Desperate to keep their families and themselves alive for another day, victims of famines take actions they feel necessary to survive. Concerns for sustainable land management and property rights vanish in the face of imminent death. In the worst cases, refugees stream across borders, citizens riot, and governments collapse. Respect for treaties and demarcations are luxuries these people cannot afford. For this reason, we must approach issues of food security -- hunger and associated poverty not only as an urgent humanitarian imperative but also as a serious foreign policy concern that profoundly threatens our interests in a democratic, stable, prosperous, free-trading world. Regrettably, this threat is growing.
The world is currently facing a series of food security crises around the globe, particularly in Afghanistan, Horn of Africa, North Korea and Southern Africa. As a result, current budgets for food aid are reaching their designated limits. Global food aid requirements this year are expected to exceed 12 million metric tons, according to the World Food Program (WFP). And this is before we factor in our need to address any humanitarian crisis in Iraq, where the agricultural sector is reeling from years of neglect by the Hussein regime.
Due to reduced harvests worldwide and this surge in demand, the amount of food available for aid has dropped to its lowest level in more than five years, according to the Food and Agriculture Organization (FAO). They also estimate a decline in global cereal production by more than 3.1% over the last year, which contributes to the difficulty and cost of addressing famine.
U.S. Leadership: Second to None
The United States has a long tradition of providing humanitarian assistance, dating back to 1812 when the Congress passed an "Act of Relief of Citizens of Venezuela." The first major U.S. food aid operations occurred during and after the First World War. President Eisenhower summed up both the humanitarian and strategic wisdom of providing commodities as assistance when he said, "Food aid can be a powerful instrument for all the world in building a durable peace."
U.S. food aid programs stand as shining examples of the commitment we have shown to help the needy, regardless of political affiliation or the state of our bilateral relationship. Indeed, the United States is the world's leading provider of food aid to the U.N.'s World Food Program, contributing 51.4% of its budget (about U.S. $929 million) this past year. Moreover, as President Bush has stated, "we will not use food as a weapon." Consequently, the United States was the largest supplier of food aid to Afghanistan when the Taliban was in power. We are providing 40,000 metric tons of food aid to North Korea in 2003, and will offer 60,000 metric tons more if the D.P.R.K. government agrees to improvements in UN monitoring and increased access to vulnerable populations.
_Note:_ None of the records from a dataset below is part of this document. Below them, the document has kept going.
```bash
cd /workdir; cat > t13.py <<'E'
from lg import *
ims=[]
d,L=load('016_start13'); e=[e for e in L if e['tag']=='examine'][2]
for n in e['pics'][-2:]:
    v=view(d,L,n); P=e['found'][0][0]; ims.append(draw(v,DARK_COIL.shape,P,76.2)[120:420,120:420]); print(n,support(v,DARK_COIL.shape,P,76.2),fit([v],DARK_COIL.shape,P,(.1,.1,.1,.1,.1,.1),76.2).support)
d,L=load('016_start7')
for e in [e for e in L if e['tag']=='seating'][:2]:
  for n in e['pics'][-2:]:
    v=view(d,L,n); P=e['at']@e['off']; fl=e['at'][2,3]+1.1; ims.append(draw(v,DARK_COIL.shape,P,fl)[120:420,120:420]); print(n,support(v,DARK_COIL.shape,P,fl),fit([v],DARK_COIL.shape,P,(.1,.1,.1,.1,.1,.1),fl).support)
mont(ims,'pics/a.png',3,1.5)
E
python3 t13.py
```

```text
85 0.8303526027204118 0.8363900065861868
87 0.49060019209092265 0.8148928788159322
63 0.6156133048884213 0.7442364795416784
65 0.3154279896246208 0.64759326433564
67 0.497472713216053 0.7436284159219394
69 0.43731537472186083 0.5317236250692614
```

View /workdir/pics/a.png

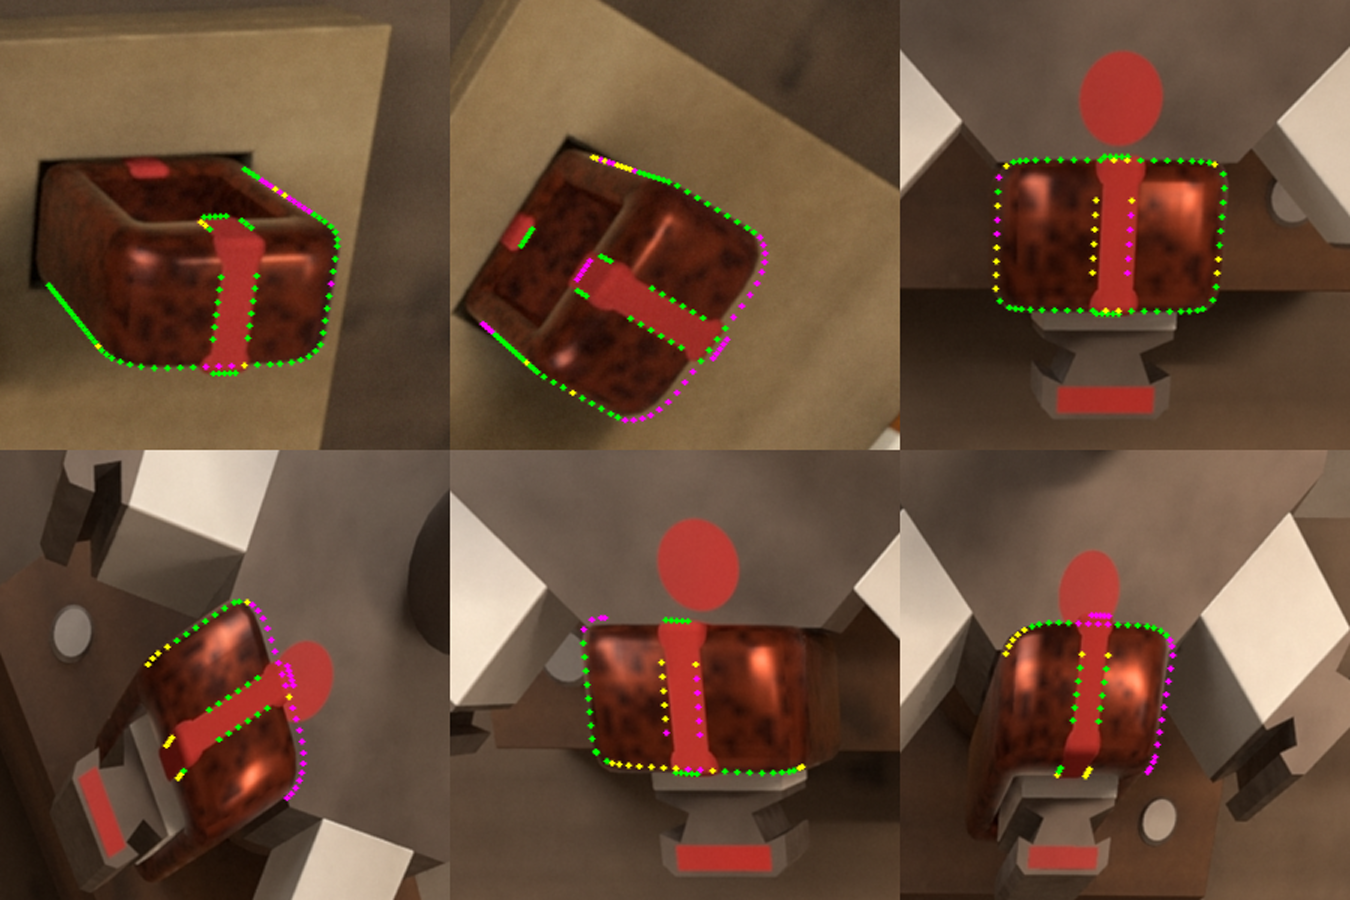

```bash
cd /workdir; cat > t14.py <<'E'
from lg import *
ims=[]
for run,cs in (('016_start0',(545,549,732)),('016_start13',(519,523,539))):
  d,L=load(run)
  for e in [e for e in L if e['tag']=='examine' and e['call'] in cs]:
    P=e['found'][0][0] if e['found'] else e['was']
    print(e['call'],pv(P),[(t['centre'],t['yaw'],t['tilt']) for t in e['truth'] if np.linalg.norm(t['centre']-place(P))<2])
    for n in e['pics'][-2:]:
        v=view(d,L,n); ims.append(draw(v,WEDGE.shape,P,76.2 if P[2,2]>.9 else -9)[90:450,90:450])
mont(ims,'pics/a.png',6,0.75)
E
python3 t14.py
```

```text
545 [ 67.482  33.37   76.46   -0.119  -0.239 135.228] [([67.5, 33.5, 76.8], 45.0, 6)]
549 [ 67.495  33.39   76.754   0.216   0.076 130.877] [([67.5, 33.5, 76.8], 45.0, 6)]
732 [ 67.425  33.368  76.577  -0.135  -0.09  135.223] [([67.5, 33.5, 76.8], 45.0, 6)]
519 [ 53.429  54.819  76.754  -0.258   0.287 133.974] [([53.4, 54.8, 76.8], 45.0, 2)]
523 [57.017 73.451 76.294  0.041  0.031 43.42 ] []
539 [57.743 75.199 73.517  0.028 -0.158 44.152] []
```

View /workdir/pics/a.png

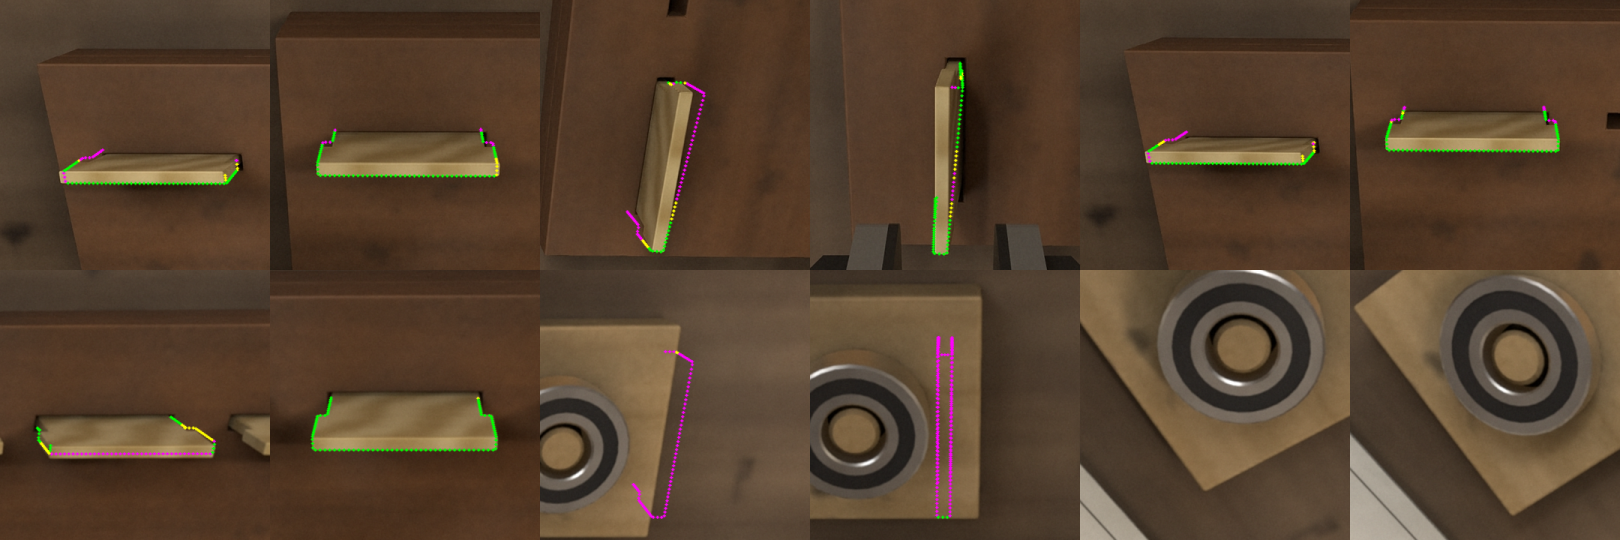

Similarly the United States has led food assistance efforts in the Horn of East Africa. Since July 2002 we have contributed 560,000 metric tons of food aid to Ethiopia and 70,000 metric tons to Eritrea. That brings our share of total contributions to 50 percent to date. We have also recently pledged 200,000 additional metric tons for delivery from the Emerson Trust.
We have no international legal obligation to feed others, but do so because we believe it's the right thing to do -- not because we are obligated by treaties or unenforceable statements of rights. But even if charity motivates us, we provide this aid with a clear-eyed view that doing so is very much in our national interest.
Famines Are a Process
Administrator Natsios has often noted "famine is a process." Unlike a war or natural disaster, which can wreak havoc on an unsuspecting community in a moment's notice, famine situations build over time and can be predicted and prevented. This makes them all the more tragic.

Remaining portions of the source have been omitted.